A largo plazo, sin embargo, la cosa es un poco distinta. El problema de Argentina no es este impago en concreto y como resolverlo, sino la tendencia recurrente del país en meterse en situaciones económicas insostenibles. Es muy fácil exclamarse de la crueldad de los mercados y los fondos buitre, pero la realidad es que los mercados son crueles y los buitres acuden a la carroña cuando un país gasta más de lo que tiene y se coloca él solo en una posición vulnerable. Chile, Perú o Bolivia* no andan metidos en batallas a muerte contra hedge funds por el simple motivo que no se dedican a contraer deudas que no pueden pagar.

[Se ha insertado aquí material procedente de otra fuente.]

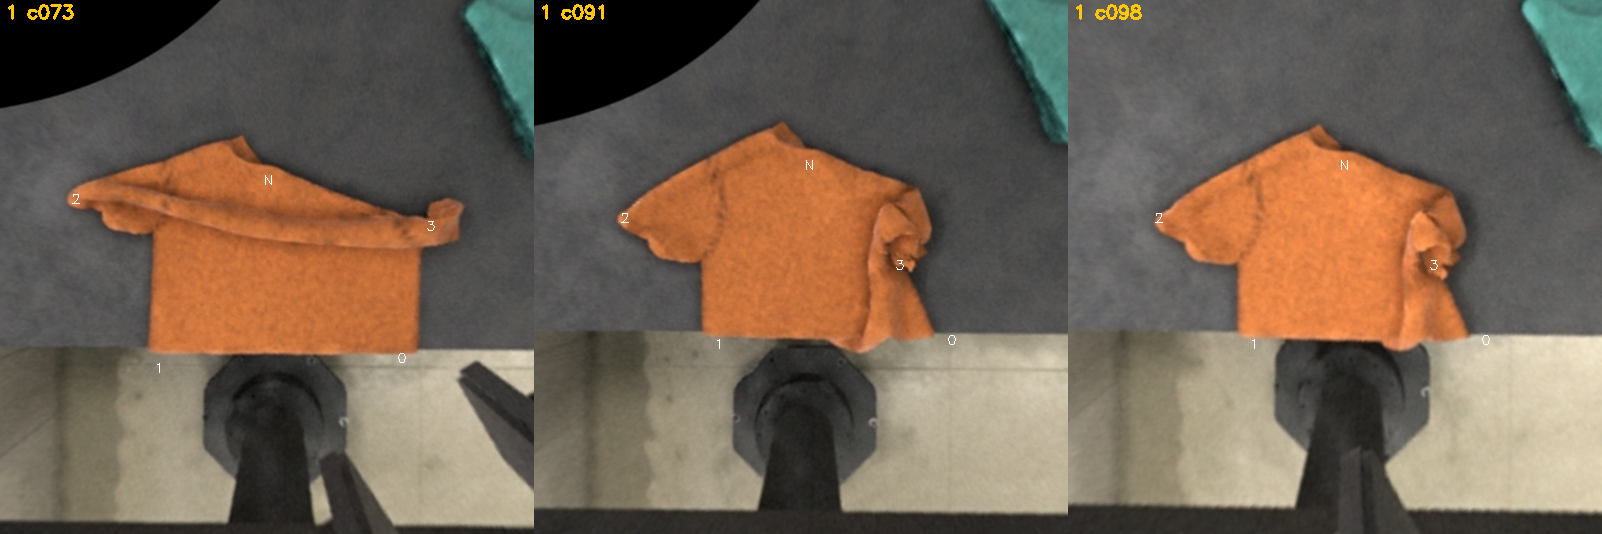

Que Argentina esté sufriendo hoy las consecuencias de los errores cometidos hace 15 ó 20 años no hace más que reforzar la idea que las mejor forma de plantar cara a los mercados es no endeudándote hasta las trancas cada vez que tienes oportunidad: cometer esta clase de errores acaba por lastrar el país durante décadas.

Dado que esta bancarrota tendrá, previsiblemente, efectos bastante limitados, lo peor que le puede pasar a Argentina es que sus políticos reciban el mensaje equivocado (otra vez). Si Kirchner y compañía llegan a la conclusión que dado que este impago no ha sido grave, la decisión más racional cada vez que hay problemas es endeudarse como cosacos y después dejar de pagar (es decir, el comportamiento tradicional argentino…) el default del 2014 será otro más en la larga lista de decisiones de política económica argentinas que acaban por salir horriblemente mal. Si entienden que esto es un recordatorio de los errores de los años noventa que no deben volver a repetirse y reforman las instituciones del país para que la política económica sea más estable, Argentina podría unirse a sus vecinos continentales y empezar a cambiar.

No sé por qué, pero creo que el primer escenario es más probable que el segundo. Espero equivocarme.

*:Nótese que a los mercados les importa un comino si eres de izquierdas o de derechas siempre que no gastes lo que no tienes. Perú y Bolivia no tienen gobiernos conservadores, pero sí gobiernos prudentes. Confundir izquierdismo con milagrería fiscal es lo que te mete en problemas, no tener más gasto público.